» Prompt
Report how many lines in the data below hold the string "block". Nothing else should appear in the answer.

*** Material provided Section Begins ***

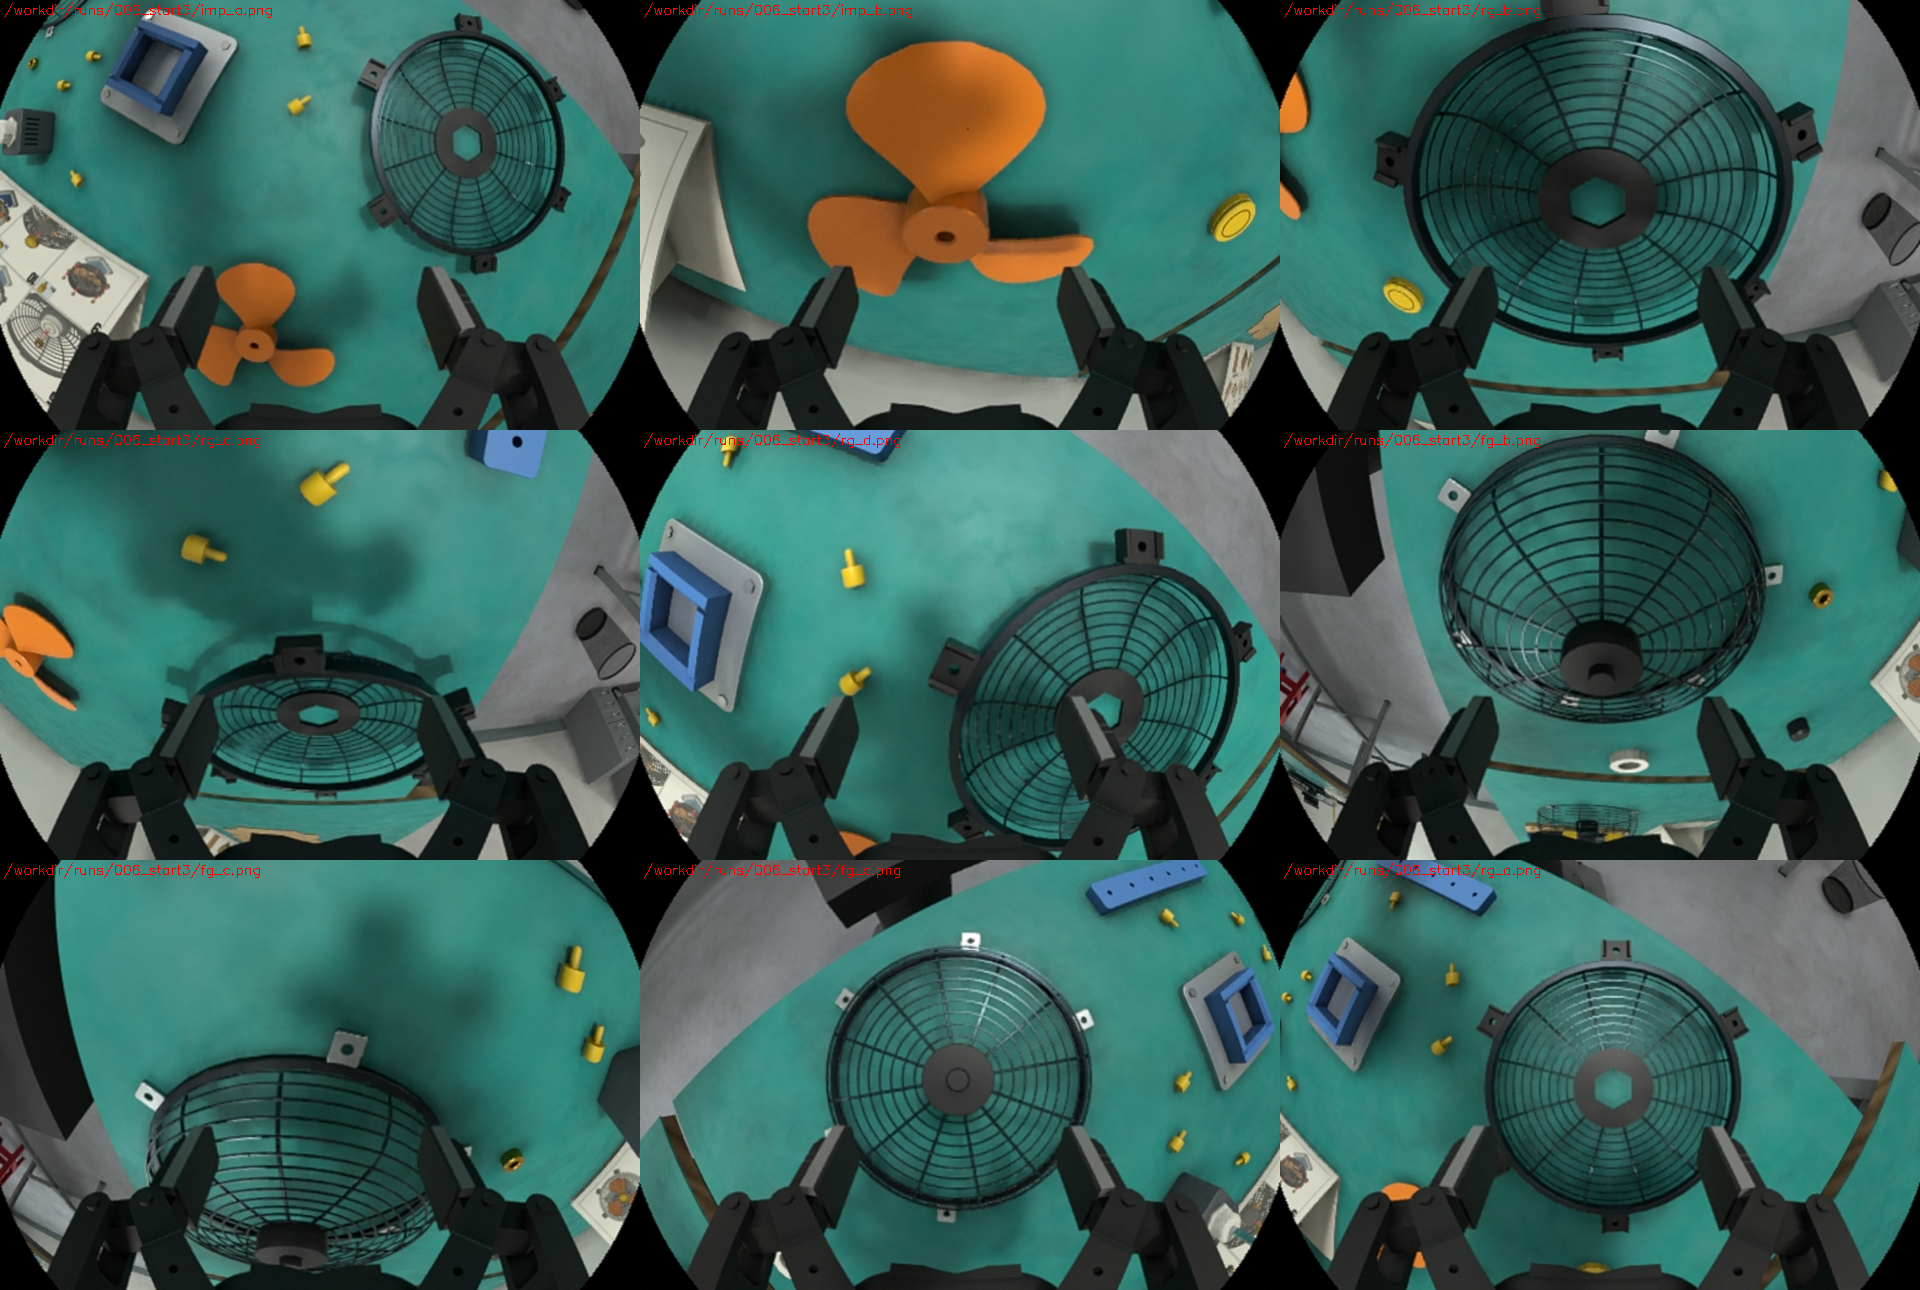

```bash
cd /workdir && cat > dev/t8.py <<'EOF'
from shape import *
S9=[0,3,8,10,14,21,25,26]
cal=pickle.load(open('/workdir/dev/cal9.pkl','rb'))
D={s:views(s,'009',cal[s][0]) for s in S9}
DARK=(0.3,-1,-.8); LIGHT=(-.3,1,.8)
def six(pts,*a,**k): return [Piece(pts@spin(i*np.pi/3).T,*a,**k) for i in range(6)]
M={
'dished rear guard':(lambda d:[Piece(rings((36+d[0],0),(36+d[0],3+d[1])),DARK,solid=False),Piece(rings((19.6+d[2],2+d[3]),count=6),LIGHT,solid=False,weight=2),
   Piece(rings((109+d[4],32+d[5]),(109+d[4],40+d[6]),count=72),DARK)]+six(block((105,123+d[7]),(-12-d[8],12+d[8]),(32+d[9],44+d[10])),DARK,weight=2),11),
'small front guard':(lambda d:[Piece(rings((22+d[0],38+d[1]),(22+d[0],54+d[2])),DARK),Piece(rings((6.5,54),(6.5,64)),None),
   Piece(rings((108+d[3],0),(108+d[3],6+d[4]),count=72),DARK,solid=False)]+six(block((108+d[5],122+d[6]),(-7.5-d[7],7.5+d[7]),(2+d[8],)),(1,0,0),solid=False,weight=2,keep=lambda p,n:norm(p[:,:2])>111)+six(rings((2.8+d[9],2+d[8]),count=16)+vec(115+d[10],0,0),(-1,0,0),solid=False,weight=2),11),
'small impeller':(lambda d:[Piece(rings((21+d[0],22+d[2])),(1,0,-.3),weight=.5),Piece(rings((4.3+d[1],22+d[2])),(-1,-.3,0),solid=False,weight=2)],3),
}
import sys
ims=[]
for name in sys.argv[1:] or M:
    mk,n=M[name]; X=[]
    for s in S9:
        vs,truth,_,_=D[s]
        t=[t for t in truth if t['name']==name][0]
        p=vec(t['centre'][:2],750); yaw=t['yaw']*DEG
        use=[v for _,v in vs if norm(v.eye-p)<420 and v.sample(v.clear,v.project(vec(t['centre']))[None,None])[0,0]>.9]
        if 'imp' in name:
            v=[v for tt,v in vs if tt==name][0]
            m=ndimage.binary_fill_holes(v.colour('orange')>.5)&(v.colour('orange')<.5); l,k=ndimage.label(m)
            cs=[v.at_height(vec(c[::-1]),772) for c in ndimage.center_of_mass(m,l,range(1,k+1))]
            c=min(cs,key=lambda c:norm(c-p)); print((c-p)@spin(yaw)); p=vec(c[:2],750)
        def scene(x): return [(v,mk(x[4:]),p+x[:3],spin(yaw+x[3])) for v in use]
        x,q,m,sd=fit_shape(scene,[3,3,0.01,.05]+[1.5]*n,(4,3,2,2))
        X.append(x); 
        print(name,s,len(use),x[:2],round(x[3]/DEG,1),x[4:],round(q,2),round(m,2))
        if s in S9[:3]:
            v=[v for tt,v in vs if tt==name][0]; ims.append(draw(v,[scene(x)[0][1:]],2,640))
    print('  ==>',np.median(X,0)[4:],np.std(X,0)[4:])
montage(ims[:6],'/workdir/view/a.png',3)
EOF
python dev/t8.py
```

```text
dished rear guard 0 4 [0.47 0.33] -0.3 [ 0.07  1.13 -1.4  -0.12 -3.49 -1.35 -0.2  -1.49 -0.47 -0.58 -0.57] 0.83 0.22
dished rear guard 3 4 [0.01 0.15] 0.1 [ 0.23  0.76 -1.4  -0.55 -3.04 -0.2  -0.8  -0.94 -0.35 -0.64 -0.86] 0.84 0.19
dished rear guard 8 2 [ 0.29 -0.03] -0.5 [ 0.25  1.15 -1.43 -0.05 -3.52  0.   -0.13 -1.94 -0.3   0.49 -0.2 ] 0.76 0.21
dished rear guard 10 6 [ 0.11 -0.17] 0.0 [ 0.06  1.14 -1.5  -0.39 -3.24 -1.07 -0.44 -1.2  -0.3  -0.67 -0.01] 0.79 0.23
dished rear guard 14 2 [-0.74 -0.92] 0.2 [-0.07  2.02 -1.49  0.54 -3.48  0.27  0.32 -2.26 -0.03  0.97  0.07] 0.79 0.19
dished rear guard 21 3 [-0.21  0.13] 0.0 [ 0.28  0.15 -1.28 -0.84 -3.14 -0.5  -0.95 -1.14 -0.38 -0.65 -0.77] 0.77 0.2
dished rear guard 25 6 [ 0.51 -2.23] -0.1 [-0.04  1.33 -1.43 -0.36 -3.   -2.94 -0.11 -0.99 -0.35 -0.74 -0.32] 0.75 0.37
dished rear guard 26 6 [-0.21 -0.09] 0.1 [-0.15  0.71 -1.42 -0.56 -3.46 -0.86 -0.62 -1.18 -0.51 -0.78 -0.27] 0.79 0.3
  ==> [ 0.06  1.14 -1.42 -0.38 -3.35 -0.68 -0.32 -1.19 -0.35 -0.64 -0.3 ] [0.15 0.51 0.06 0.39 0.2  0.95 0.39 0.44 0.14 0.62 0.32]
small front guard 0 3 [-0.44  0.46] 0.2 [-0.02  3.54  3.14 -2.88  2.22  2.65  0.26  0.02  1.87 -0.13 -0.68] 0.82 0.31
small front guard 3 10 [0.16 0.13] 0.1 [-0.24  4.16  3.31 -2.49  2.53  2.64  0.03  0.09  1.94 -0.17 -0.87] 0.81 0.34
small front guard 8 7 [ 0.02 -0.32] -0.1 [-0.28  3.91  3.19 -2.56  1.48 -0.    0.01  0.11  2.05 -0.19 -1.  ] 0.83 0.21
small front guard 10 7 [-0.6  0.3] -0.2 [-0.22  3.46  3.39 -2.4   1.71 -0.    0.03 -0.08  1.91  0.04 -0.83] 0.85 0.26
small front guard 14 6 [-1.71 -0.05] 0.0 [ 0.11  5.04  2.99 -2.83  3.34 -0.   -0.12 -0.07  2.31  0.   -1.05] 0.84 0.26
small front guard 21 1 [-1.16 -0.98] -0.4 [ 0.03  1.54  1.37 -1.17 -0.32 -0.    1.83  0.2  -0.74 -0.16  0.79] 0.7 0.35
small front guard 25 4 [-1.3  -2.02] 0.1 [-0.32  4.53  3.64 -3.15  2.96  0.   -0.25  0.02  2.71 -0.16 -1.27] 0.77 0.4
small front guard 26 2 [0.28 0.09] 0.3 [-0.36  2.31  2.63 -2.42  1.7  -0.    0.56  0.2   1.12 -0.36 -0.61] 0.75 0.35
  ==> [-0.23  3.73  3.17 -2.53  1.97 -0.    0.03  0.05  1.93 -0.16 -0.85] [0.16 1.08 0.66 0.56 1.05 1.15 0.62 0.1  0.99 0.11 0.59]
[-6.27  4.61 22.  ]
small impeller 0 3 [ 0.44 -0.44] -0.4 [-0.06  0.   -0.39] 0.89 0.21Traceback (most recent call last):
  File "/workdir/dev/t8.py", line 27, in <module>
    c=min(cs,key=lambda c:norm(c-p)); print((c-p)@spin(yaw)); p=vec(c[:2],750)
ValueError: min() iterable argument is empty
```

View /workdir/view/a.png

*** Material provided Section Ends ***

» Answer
2